Some communities gave it back.

"So, it couldn't have been in our budget before, so it had to be a new expense, and then if you read through the whole public act information, which was pages long, there was limitations there, too, as to what you could and couldn't use it for," Thomas said. "I contacted other local treasurers that we work with from time to time and we couldn't find any expenses that we...I mean, the only expense we had was our online meetings, and that was minimal. So, I took it to council, and we decided it probably wasn't worth the paperwork."

It was a unanimous decision, and Maple Rapids sent the entire grant back to the federal government. Had there been looser restrictions on what the grant could have been used for, Thomas said, the village would have used it for government payroll and to cover the loss from residents' unpaid water bills since the pandemic began.

"I mean we still have people who haven't, because we can't turn their water off, they're not paying their water bills," Thomas said.

Clinton County Administrator Controller Craig Longnecker was the deputy administrator for the county when it received its four CARES Act grant payments, totaling more than $1,300,000. The county spent most of it on public safety, public health, hazard pay and supplies such as personal protective equipment and disinfectant. The county returned $19,000 to the federal government.

"The criteria was very strict and you needed to identify payroll reimbursement that provided additional safety and was related to the public health crisis," Longnecker said. "We identified what we could and that's what was eligible."

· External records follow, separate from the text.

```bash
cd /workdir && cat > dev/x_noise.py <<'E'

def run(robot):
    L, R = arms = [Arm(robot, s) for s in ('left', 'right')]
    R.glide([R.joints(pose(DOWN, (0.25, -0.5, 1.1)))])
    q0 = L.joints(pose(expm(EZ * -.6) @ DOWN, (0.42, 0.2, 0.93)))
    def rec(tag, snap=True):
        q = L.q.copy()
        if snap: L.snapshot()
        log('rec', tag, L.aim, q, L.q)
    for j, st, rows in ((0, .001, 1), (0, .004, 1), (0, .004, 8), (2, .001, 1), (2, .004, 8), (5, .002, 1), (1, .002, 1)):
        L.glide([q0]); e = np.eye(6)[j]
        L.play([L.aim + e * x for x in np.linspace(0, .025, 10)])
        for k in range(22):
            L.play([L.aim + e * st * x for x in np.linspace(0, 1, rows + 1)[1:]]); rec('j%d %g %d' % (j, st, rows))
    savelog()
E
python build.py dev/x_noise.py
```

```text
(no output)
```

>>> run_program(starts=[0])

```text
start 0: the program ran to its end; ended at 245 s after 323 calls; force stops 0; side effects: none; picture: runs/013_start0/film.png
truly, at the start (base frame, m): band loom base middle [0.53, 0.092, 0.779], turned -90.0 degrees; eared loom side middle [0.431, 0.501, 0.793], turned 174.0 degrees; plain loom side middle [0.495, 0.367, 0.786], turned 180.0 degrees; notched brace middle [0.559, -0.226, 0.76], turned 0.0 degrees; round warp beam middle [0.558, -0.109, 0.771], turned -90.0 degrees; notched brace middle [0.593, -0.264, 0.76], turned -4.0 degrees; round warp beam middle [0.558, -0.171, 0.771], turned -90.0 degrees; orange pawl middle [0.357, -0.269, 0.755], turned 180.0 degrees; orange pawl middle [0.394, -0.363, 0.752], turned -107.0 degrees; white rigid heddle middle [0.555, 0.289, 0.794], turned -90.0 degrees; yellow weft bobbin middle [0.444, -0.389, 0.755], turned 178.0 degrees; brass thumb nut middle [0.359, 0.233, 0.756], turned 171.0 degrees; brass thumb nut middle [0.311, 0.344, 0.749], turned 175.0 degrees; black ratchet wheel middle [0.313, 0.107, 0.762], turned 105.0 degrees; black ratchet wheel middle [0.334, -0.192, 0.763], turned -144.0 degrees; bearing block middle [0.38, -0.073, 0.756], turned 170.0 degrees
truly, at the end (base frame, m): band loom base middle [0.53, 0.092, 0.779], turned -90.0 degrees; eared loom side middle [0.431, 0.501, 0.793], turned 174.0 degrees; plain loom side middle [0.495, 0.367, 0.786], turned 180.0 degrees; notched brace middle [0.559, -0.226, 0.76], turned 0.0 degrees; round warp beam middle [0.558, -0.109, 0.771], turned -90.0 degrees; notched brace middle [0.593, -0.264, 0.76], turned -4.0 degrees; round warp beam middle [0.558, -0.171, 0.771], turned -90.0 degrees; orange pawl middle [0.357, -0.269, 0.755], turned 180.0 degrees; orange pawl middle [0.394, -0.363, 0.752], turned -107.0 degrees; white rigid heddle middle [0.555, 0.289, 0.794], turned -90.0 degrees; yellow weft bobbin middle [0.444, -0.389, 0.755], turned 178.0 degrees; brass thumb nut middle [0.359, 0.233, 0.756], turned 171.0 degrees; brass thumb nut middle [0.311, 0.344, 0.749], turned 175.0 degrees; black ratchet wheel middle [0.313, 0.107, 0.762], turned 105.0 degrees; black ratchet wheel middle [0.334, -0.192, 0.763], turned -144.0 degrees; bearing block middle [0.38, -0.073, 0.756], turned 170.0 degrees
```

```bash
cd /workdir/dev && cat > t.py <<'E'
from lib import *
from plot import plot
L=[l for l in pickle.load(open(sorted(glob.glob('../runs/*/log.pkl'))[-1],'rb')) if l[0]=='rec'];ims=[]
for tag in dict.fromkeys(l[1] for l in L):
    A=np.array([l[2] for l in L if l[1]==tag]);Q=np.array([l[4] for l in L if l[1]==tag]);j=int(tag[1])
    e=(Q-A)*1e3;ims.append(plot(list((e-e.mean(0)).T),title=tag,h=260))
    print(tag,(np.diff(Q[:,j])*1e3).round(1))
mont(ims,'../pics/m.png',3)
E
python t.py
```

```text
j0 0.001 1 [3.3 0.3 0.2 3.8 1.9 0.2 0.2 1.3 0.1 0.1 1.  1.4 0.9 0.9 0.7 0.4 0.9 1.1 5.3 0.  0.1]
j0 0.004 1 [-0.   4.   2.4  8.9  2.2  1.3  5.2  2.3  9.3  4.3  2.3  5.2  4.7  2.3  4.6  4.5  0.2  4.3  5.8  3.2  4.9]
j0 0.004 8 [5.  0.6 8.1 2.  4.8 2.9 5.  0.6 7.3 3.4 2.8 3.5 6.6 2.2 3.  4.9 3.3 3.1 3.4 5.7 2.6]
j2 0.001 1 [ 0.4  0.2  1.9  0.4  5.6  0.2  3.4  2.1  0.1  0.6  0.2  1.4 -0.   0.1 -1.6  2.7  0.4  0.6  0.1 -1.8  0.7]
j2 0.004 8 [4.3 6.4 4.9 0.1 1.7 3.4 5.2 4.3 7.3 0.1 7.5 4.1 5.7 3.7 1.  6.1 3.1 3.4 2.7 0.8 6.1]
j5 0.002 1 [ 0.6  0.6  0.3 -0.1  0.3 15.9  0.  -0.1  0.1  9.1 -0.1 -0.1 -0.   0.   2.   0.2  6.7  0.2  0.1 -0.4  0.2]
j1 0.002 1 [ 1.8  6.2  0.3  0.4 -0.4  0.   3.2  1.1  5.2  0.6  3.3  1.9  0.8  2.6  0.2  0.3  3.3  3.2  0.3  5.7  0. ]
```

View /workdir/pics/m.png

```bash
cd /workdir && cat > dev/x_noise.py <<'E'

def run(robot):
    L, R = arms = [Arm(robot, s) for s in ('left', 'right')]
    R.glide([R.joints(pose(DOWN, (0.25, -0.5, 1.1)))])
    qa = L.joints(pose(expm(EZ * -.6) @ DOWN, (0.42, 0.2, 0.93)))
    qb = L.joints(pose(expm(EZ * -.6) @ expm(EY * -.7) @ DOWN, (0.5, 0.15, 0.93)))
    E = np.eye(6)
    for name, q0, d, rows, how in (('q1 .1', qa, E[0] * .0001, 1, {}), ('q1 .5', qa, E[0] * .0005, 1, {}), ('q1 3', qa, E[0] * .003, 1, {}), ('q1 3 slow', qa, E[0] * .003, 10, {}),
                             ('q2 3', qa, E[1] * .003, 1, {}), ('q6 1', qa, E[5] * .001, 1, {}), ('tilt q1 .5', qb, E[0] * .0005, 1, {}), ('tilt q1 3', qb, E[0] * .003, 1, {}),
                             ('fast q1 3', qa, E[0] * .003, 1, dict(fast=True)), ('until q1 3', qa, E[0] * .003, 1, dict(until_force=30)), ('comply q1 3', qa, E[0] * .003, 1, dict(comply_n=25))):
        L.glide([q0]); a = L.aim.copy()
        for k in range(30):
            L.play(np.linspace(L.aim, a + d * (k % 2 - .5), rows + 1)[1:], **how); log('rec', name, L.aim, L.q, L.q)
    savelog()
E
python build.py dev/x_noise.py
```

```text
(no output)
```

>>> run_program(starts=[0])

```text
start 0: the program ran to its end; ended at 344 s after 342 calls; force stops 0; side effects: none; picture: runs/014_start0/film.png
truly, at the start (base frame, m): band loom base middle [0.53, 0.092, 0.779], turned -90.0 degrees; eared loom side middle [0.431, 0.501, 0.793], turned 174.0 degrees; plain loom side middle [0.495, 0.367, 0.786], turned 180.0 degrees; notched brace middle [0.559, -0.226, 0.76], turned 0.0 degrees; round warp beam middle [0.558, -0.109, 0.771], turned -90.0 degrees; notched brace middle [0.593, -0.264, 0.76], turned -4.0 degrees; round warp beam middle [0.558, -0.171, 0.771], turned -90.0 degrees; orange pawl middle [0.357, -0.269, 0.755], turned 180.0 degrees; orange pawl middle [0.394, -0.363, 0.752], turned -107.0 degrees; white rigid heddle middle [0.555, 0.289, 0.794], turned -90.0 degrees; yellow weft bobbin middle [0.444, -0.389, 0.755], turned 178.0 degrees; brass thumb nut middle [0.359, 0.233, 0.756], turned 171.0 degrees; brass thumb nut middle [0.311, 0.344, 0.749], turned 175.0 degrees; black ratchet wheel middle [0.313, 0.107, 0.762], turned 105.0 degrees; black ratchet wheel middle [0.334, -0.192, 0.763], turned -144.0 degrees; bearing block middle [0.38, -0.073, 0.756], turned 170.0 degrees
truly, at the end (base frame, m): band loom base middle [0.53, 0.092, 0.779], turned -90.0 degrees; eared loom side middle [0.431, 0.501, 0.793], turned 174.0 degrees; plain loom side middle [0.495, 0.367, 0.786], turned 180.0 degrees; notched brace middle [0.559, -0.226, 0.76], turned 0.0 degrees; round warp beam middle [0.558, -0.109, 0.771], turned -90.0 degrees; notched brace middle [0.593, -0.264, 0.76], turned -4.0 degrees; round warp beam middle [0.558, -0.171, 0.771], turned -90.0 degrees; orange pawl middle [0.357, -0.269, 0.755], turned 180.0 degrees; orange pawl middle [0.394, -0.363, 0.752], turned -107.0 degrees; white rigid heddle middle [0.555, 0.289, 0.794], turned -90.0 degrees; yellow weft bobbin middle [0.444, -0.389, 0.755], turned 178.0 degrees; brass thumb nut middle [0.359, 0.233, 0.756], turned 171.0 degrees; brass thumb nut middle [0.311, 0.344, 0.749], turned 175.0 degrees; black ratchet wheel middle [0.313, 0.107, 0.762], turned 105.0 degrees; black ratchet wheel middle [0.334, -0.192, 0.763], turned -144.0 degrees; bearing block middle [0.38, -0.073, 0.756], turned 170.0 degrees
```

In March, the $1.9 trillion American Rescue Plan was passed. It is unknown how much money each municipality will receive.

"We're anticipating we'll receive in the neighborhood of $15 million," Longnecker said, "but I think that may be a high number because I think they're going to have to recalculate it and include some of the villages they left out."

They don't know how they'll use it. The problem is, Longnecker said that the county has not yet gotten specific guidelines from the U.S. Department of Treasury on how they can spend the money.